This graphic rendition shows how mesh design allows a bridge to shield motorists from the heat, letting the breeze pass through. Architect Royal Pineda said mesh can be made of various materials like solar cells to collect energy or durable pipes to collect water, depending on the needs of the locals.
Who knew the humble mesh design—interweaving fibers that create a net or a basket, or lines that form a grid—could inspire an idea to link distant places through roads and bridges that lead to economic opportunities and development?

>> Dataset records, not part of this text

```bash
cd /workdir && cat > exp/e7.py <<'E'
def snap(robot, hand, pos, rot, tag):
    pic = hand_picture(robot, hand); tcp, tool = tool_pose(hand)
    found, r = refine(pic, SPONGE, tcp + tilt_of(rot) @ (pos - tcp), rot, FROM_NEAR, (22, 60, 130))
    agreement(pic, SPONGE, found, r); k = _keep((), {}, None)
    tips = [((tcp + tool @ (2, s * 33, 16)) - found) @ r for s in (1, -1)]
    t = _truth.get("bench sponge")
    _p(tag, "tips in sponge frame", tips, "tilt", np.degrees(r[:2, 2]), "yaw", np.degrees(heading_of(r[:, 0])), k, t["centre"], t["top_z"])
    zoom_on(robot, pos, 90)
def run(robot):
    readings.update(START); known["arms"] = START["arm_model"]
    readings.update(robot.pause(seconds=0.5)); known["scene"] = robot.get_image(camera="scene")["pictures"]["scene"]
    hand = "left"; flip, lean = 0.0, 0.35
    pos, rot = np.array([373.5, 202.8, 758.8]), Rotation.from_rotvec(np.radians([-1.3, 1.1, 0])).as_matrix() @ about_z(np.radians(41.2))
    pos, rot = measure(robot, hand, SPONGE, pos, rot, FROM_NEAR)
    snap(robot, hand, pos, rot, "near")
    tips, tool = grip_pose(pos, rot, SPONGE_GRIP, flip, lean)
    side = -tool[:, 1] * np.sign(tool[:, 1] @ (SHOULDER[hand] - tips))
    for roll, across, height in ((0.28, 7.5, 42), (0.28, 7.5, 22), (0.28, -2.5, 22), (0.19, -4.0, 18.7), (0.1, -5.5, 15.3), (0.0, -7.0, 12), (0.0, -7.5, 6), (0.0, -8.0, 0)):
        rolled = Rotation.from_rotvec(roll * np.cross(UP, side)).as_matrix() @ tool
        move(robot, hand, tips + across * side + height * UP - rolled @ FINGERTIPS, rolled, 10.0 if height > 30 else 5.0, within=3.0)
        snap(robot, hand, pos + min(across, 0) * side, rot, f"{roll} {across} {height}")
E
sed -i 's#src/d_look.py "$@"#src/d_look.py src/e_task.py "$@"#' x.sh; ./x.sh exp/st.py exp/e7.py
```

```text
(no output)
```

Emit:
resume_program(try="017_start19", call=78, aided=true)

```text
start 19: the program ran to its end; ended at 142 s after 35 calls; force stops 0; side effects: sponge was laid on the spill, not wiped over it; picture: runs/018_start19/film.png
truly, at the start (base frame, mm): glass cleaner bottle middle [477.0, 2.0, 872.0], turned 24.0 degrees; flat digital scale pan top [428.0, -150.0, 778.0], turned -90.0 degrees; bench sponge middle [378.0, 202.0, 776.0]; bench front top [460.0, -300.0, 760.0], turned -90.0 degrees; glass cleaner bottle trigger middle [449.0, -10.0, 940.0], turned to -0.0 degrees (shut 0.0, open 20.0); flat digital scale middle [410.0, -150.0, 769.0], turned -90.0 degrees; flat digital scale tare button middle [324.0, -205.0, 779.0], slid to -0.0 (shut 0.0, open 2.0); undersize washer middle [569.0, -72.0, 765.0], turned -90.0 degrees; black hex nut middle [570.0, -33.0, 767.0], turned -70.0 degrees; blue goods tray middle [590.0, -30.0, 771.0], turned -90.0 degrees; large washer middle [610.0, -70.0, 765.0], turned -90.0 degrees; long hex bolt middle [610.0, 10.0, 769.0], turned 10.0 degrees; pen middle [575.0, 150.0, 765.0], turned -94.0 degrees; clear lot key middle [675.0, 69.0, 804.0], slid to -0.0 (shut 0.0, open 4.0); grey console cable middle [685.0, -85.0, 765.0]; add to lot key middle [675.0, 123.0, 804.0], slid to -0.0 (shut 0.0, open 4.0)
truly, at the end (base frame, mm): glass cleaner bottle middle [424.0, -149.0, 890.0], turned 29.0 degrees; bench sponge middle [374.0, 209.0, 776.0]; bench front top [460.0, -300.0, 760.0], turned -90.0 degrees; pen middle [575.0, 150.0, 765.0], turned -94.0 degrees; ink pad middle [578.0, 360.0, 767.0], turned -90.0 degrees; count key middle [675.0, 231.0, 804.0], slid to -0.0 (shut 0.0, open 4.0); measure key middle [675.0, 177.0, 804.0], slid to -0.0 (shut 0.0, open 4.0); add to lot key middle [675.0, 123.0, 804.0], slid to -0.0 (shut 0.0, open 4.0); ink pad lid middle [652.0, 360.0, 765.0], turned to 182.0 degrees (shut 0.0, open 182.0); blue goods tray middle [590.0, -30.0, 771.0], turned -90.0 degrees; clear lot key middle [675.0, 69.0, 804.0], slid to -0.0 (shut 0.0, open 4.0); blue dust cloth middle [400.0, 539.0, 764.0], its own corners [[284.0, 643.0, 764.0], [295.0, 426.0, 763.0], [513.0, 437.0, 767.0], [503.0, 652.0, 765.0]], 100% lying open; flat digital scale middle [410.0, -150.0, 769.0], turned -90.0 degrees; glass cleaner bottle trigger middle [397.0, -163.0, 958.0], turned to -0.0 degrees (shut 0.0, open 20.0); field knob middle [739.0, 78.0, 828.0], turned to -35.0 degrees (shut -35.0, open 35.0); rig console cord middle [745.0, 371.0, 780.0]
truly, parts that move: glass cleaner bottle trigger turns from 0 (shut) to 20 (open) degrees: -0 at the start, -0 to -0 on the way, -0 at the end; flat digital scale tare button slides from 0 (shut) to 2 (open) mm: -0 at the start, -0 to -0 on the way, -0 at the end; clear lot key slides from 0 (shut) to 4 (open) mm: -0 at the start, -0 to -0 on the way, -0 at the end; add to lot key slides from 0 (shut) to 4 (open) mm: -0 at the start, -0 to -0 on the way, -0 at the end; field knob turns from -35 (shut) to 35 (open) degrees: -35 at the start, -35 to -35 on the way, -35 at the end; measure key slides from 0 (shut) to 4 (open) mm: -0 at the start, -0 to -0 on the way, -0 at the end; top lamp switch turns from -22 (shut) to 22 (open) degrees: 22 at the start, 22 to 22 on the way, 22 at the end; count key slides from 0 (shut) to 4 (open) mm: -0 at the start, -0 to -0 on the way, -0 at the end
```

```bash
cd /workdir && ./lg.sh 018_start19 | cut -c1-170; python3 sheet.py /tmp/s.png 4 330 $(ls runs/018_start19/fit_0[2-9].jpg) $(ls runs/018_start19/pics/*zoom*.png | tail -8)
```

Design consultant Budji Layug and architect Royal Pineda of the Budji+Royal Architecture+Design tandem made a strong impression at the World Design Capital (WDC) exhibit in Taipei last October with its straightforward “Permeability: a Creative Mind-set,” which blended the concept of mesh with public access, tourism, shelter, infrastructure and public service.
The idea is to connect the Philippines’ 300,000 square-kilometer land area through roads, railways and bridges.
First is to link the eastern “spine” from Cagayan to Eastern Mindanao, and eventually create a loop from Western Mindanao toward Luzon “with minor circuit lines” of road and rail networks “for a comprehensive coverage” of all, if not most, of the country’s 7,107 islands.
Second, use mesh as a basic architectural design for bridges, train stations and other stopovers along the way to shield travelers from heat and rain, and then extend the same mesh design to parks, houses and entire buildings as a sustainable response to climate change.
Embraced by mesh
Imagine buildings embraced by mesh to shield occupants from the elements. Locally available materials can be used to create the mesh design, but the best ones could tap solar energy, collect rainwater for consumption or shield the structures.
Invited by the Center for International Trade Expositions and Missions (Citem) to represent the country in the biannual exhibit, Pineda realized that the other 12 participant states would most likely come up with technological innovations to address economic, social and cultural issues related to design.
“I felt there was a need to move beyond this, Pineda told Lifestyle. “Times are changing fast, it was better to show a mind-set of how Filipinos think, imagine, envision and dream of things that would change the country. We presented an idea instead of a product.”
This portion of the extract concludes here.